Record how many attempts it takes you and how long your solar system remained stable or achieved anything resembling or solar system. Use whatever measures work for you to assess this.
Use this previously linked browser simulator of the solar system to compare your own:
jsOrrery - Solar System Simulator
The available scenarios are in fact collections of numbers that describe celestial bodies and their position. These…
It is very unlikely you will be able to simulate the solar system for even a brief moment. It is exceedingly unlikely you will create a system that remains stable like the simulators of our meticulously initiated and calculated systems from Wolfram or JPL.
Why is that?
Is the problem the simulators? and what aspect of the simulators? is it the parameters you put into your own simulator? is it the code running the simulators and not just the “math” but something else? are their bugs? Are there unknown assumptions that need to be known?

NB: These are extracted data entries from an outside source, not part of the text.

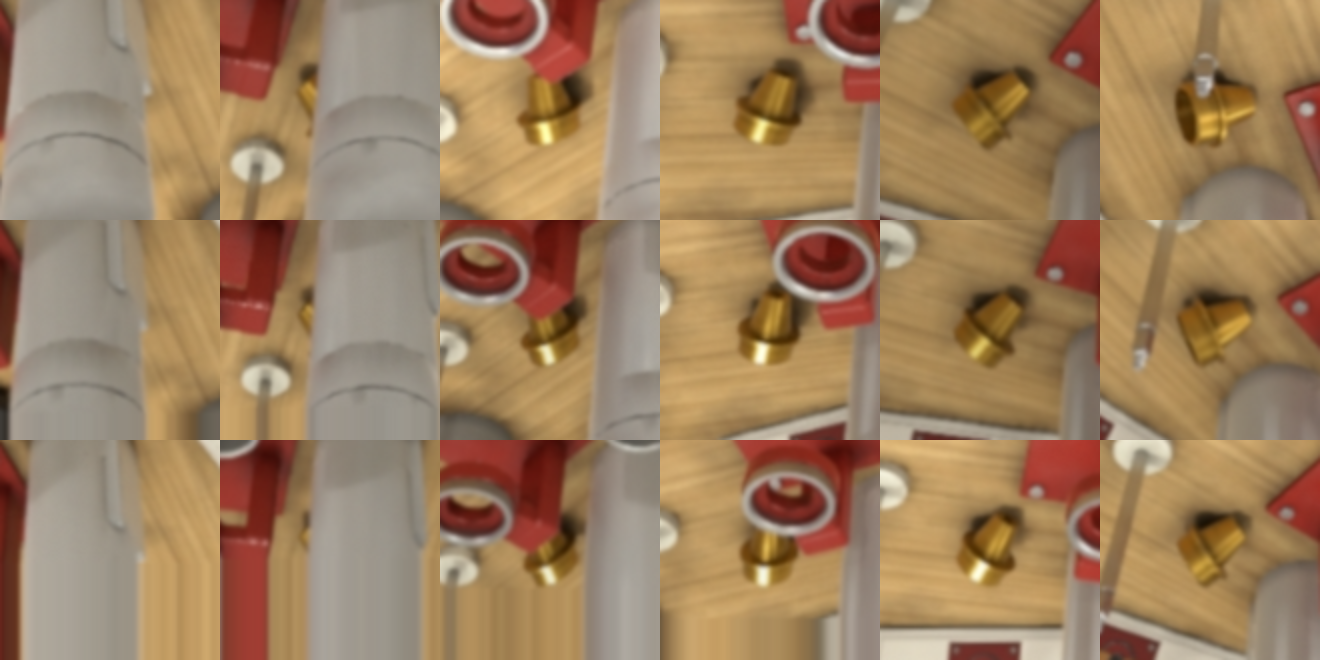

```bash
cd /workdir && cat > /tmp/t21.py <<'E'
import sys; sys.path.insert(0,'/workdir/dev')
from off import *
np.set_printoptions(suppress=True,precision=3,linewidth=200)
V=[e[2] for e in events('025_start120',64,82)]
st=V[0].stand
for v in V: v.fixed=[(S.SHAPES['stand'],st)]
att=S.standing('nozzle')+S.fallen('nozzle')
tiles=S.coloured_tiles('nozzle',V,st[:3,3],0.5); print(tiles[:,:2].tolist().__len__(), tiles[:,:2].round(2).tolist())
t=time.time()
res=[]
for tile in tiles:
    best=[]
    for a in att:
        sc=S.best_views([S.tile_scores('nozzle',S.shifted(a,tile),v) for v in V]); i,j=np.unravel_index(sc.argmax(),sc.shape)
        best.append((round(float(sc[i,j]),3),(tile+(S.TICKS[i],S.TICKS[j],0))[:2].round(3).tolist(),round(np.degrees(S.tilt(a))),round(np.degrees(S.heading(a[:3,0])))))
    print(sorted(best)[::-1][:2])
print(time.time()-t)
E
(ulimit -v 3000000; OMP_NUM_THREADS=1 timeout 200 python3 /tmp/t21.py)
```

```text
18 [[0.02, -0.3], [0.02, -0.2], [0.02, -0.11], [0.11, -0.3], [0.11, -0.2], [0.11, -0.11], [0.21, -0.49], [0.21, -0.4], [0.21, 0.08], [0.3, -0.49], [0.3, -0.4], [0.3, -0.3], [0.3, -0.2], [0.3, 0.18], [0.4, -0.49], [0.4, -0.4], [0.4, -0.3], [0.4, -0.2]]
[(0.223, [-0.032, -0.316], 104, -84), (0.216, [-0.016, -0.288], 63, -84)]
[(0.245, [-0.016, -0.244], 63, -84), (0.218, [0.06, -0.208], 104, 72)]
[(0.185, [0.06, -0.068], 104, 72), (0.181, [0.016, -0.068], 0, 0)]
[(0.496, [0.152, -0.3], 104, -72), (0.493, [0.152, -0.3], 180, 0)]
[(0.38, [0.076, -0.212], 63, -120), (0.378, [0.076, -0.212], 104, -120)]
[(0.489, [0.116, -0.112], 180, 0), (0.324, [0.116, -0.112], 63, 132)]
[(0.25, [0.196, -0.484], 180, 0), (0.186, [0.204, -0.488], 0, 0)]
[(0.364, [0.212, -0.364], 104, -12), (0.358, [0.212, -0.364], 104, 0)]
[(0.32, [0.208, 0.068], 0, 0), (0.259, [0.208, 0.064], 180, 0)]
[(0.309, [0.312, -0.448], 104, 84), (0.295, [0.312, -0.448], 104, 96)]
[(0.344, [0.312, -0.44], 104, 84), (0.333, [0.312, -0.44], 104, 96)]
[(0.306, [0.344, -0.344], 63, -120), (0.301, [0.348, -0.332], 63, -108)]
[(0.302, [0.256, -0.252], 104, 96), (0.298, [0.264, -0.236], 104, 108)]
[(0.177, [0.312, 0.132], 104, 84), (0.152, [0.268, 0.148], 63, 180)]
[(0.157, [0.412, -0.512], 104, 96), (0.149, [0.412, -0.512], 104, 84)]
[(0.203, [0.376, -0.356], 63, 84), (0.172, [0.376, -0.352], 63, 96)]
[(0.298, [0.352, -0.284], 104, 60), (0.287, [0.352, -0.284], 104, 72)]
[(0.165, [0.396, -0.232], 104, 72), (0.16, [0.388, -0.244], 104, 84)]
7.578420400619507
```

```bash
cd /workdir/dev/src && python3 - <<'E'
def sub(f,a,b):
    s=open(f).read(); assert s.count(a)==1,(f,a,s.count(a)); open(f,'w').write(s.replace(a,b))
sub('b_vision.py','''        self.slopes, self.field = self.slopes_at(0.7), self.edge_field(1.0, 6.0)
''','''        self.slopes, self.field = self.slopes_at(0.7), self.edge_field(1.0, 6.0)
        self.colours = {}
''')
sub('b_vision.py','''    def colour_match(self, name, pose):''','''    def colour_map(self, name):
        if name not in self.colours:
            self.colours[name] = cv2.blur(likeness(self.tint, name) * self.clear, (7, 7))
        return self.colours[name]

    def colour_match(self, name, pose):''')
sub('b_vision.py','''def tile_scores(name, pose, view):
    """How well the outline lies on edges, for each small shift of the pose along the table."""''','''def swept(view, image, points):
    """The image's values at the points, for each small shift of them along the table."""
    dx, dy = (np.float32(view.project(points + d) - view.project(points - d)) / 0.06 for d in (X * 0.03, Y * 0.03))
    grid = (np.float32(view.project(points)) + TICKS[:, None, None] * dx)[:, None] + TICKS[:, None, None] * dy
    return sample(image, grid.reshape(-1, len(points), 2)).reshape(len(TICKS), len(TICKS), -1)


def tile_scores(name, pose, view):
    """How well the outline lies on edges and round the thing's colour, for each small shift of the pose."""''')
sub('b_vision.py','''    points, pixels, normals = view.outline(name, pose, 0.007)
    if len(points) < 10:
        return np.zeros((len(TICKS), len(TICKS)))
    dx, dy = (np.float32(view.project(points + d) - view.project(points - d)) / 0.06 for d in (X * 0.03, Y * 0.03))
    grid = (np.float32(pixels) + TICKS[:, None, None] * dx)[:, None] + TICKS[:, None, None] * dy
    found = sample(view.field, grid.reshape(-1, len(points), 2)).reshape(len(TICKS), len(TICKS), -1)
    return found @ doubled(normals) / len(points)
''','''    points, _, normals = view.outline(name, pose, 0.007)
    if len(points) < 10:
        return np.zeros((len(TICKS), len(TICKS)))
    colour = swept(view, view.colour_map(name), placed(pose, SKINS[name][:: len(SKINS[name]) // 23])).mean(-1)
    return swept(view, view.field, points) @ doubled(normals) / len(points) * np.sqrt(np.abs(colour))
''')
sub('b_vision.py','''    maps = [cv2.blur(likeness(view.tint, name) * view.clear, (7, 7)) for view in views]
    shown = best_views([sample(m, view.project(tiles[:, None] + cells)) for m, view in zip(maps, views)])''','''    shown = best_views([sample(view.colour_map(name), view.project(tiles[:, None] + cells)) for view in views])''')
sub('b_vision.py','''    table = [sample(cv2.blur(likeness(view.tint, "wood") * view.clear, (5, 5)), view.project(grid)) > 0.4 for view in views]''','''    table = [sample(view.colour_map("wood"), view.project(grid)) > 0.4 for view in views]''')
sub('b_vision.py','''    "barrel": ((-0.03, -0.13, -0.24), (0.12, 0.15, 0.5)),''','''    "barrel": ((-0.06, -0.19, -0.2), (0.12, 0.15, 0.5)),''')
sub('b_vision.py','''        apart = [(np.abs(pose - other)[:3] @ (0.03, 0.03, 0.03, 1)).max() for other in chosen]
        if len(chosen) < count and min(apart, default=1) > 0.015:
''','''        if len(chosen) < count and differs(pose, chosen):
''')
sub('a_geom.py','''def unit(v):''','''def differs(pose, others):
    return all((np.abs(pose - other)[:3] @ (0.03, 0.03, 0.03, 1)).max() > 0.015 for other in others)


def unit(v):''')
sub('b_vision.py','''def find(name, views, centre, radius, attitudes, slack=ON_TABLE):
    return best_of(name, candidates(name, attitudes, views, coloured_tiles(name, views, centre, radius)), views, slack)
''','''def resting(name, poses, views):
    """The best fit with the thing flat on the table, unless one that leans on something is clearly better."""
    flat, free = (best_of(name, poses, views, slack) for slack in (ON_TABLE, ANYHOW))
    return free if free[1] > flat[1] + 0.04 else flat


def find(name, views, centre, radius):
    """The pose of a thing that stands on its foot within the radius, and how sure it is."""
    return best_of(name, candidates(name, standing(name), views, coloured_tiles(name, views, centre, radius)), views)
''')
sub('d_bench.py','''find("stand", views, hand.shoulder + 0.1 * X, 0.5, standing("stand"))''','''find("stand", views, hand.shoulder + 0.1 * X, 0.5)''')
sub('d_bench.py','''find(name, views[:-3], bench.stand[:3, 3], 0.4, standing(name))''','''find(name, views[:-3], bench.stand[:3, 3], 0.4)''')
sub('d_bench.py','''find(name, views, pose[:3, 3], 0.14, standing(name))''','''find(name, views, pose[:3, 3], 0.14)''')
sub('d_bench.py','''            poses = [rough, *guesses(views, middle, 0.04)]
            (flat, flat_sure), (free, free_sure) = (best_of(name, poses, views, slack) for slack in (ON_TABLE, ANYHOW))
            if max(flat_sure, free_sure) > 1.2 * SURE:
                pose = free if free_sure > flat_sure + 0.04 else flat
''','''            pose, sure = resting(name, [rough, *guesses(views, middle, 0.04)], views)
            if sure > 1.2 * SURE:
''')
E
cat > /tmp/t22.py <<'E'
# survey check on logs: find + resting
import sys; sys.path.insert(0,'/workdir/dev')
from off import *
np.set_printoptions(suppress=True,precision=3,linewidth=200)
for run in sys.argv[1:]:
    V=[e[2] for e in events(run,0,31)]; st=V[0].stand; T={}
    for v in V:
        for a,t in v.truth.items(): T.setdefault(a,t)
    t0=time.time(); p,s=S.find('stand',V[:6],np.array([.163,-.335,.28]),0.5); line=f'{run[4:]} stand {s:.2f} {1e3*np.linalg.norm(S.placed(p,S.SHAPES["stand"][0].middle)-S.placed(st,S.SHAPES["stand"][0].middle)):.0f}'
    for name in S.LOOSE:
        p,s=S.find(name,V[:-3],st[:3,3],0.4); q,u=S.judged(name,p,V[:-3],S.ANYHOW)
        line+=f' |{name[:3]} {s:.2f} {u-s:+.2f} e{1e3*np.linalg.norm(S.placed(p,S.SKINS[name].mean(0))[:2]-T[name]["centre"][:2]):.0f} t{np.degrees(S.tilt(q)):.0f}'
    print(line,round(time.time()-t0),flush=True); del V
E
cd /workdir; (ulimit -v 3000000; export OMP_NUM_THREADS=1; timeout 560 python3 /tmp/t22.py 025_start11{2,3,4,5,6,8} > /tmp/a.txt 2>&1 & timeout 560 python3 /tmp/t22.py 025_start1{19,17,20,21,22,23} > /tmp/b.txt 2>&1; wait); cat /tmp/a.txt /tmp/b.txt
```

Do you think there is any possibility for getting accurate predictions of the solar system or any given body in the solar system 100 years? 5000 years? what would accurate predictions be in terms of position, distance, speed?
Finally, if our best math, 100,000 physicists brains, and trillions of dollars of observations cannot predict Jupiter’s position 600 years into future better than what has shown above why are so many of us convinced prediction is a generally possible thing?
And most generally: what is prediction? and What makes something “predictable?”